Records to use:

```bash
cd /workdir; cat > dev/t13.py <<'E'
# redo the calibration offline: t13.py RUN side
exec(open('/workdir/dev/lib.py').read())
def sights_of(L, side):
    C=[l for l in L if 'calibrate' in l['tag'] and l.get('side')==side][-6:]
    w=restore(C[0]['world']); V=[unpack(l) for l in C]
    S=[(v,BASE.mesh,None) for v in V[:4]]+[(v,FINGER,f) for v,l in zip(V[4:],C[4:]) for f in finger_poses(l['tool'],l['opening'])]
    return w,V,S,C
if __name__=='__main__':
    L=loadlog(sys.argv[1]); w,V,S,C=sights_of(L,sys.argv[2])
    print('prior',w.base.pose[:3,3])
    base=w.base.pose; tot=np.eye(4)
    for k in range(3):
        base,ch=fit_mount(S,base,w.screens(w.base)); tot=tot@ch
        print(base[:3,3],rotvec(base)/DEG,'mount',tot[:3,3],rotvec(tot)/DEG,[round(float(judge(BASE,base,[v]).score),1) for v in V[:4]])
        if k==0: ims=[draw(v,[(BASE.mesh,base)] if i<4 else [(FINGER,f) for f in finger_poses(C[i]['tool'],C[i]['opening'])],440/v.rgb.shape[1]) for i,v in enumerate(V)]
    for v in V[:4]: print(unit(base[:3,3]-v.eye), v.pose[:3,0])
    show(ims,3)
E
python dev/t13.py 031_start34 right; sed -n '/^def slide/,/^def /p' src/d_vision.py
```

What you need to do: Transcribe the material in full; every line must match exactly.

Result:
```bash
cd /workdir; cat > dev/t13.py <<'E'
# redo the calibration offline: t13.py RUN side
exec(open('/workdir/dev/lib.py').read())
def sights_of(L, side):
    C=[l for l in L if 'calibrate' in l['tag'] and l.get('side')==side][-6:]
    w=restore(C[0]['world']); V=[unpack(l) for l in C]
    S=[(v,BASE.mesh,None) for v in V[:4]]+[(v,FINGER,f) for v,l in zip(V[4:],C[4:]) for f in finger_poses(l['tool'],l['opening'])]
    return w,V,S,C
if __name__=='__main__':
    L=loadlog(sys.argv[1]); w,V,S,C=sights_of(L,sys.argv[2])
    print('prior',w.base.pose[:3,3])
    base=w.base.pose; tot=np.eye(4)
    for k in range(3):
        base,ch=fit_mount(S,base,w.screens(w.base)); tot=tot@ch
        print(base[:3,3],rotvec(base)/DEG,'mount',tot[:3,3],rotvec(tot)/DEG,[round(float(judge(BASE,base,[v]).score),1) for v in V[:4]])
        if k==0: ims=[draw(v,[(BASE.mesh,base)] if i<4 else [(FINGER,f) for f in finger_poses(C[i]['tool'],C[i]['opening'])],440/v.rgb.shape[1]) for i,v in enumerate(V)]
    for v in V[:4]: print(unit(base[:3,3]-v.eye), v.pose[:3,0])
    show(ims,3)
E
python dev/t13.py 031_start34 right; sed -n '/^def slide/,/^def /p' src/d_vision.py
```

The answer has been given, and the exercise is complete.